“Bless us all!” marvelled Eustace, when twenty minutes later he entered the kitchen, to learn what delayed the general’s lunch. “How came you by such a spread, when it ’s all any of us can do to get enough to keep life in us? Is ’t sorcery, man?”
“No, witchery,” laughed the aide. “If thy chief were but a woman, Eustace, I’d have Washington reinforced within a two days.”
His breakfast finished, the aide secured pen and paper, and wrote a formal order for Lee to march. This done, he sought the general, and, interrupting a consultation he was holding with General Sullivan, he delivered the paper into his hands.
“I ask General Sullivan to witness that I deliver you positive instructions to march your force, to effect a junction with General Washington.”
“I’ve already writ him a letter that will convince him I act for the best,” answered Lee, holding out the missive.
The aide took it without a word, saluted, and left the room. Going to the front door, where Joggles already awaited him, he put a Continental bill into the hands of the publican, bade adieu to Eustace, and rode away.
“’T is as bright a day as ’t was dark a night, old man,” he said to the horse, “but it never looked blacker for the cause, and I’ve had my long ride for nothing. Perhaps, though, there may be pay day coming. She knows that I’m to be at Van Meter’s barn to-night. What say you, Joggles? Think you will she be there?”

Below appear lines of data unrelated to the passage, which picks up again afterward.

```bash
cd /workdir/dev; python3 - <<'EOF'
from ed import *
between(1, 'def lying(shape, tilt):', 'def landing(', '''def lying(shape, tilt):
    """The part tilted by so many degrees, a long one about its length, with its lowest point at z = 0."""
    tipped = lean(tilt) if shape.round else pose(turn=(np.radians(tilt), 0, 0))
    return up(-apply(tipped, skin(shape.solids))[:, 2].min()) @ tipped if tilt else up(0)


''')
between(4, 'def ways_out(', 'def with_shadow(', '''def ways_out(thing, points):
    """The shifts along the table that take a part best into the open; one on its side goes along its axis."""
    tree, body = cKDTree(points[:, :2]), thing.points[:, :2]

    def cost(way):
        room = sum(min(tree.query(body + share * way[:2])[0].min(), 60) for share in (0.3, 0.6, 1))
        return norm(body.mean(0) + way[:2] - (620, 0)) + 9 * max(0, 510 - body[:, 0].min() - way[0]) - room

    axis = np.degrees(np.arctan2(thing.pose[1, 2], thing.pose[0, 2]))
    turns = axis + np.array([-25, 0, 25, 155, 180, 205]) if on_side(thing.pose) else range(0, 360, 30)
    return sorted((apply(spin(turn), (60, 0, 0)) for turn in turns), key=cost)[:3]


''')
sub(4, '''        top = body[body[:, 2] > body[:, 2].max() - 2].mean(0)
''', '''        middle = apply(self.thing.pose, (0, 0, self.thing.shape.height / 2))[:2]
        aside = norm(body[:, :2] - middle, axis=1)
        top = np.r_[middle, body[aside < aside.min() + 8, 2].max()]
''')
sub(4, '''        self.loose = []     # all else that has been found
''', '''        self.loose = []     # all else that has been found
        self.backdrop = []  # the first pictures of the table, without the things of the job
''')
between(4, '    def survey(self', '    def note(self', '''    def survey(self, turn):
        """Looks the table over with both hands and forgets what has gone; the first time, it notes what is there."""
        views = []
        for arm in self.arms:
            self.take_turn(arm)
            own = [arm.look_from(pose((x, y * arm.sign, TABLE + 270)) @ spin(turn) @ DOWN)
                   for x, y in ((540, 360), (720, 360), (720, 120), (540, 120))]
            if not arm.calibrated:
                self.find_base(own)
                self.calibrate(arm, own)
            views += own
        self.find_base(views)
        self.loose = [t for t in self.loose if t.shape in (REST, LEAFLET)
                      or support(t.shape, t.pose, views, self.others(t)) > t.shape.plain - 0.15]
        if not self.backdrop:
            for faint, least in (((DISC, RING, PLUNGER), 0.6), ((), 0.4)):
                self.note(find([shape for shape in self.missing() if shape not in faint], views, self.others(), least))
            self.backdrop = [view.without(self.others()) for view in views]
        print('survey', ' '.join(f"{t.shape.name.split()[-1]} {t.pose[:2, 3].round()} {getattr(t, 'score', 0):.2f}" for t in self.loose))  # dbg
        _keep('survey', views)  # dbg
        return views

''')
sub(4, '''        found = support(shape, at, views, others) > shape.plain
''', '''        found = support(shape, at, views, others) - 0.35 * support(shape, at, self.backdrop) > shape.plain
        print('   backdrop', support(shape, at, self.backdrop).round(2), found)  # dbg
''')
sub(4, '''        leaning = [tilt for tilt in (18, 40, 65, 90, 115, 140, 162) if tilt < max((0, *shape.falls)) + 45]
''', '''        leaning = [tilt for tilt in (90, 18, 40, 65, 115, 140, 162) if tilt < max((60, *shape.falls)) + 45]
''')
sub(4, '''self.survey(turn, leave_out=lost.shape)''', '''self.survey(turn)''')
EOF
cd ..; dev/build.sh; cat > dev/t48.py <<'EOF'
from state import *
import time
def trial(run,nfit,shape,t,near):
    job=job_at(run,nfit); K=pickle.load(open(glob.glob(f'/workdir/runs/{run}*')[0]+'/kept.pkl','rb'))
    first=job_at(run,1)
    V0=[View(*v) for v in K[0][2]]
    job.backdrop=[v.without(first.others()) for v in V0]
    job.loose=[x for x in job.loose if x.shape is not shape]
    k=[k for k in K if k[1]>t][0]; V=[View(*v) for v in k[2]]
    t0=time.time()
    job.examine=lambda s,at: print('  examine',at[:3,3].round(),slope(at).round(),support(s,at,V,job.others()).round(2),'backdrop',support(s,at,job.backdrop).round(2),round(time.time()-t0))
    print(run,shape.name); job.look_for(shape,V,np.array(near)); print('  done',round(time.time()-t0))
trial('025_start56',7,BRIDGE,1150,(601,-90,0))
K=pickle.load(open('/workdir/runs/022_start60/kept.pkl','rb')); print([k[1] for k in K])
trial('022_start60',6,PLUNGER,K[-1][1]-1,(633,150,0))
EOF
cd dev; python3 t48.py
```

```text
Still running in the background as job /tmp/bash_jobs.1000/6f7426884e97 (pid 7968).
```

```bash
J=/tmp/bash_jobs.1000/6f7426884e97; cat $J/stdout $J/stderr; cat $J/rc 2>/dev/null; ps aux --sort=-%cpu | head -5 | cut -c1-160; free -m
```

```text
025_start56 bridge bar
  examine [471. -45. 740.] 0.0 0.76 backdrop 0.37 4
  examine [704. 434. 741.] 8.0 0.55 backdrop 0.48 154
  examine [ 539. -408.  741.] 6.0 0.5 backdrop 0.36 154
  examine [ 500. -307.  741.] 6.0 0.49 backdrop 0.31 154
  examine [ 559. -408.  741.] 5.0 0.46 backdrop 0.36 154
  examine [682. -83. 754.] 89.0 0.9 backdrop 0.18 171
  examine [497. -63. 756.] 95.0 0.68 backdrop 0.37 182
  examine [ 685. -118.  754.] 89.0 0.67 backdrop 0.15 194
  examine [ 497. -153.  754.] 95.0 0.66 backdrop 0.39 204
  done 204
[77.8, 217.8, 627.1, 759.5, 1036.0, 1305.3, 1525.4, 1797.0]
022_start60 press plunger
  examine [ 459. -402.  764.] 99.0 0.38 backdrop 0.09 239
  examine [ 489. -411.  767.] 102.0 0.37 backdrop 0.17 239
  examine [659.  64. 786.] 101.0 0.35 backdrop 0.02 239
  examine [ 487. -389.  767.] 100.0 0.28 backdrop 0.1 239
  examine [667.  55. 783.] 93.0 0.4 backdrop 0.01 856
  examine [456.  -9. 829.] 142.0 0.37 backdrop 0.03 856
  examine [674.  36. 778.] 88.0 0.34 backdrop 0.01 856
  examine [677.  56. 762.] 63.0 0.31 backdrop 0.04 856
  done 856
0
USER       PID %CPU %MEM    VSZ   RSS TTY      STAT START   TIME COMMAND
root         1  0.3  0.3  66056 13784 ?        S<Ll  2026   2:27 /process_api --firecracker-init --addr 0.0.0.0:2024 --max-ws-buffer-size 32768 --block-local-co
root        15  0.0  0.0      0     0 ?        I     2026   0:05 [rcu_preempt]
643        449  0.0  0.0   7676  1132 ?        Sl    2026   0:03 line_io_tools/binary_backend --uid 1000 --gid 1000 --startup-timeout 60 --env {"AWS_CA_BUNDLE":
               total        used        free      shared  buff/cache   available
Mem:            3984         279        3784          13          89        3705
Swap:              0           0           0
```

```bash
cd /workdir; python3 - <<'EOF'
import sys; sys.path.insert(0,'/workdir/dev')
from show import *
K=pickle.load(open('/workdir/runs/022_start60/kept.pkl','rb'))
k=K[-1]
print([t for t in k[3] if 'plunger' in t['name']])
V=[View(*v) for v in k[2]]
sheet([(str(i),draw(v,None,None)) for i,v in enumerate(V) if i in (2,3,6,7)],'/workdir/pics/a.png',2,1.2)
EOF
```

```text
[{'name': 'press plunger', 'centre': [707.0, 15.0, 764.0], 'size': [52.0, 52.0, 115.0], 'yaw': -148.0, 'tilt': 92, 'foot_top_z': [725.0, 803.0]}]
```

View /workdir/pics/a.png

The sound of shots outside put a sudden termination to the supper in both the dining-room and kitchen of Greenwood, and served to bring inmates and candles to the front and back doors. Beyond the moment’s rush of a body of horsemen past the house, no light on the interruption was obtained, until some of the escort of Clowes were despatched to the stable to learn if all was well with their horses. There they found the wounded man stretched on the snow, and just within the doorway lay Janice in a swoon, with Clarion licking her face. Both were carried to the house, and while Mrs. Meredith and the sergeant endeavoured to save the officer by a rude tourniquet, the squire held Janice’s head over some feathers which Peg burned in a bed-warmer.
“Did they kill him?” was the first question the girl asked, when the combined stench and suffocation had revived consciousness.
“He ’s just expiring,” her father replied. “His arm was struck off above the elbow, and he bleeds like a stuck pig.”
Janice staggered up, though somewhat languidly. “May— “Did he ask to see me?”
“Not he,” she was told. “Come, lass, sit quiet for a bit till thy head is steady, and tell us what ’t was all about.”
Janice sank into the chair her father set beside the fire. “He was on some mission for his Excellency,” she gasped, “and stopped here to get a fresh horse—that was how I came to know it—and while we were talking we heard the dragoons coming, so he mounted, to escape. Then I heard a cry—oh! such a cry—and the pistols—and—and—that ’s all I remember.”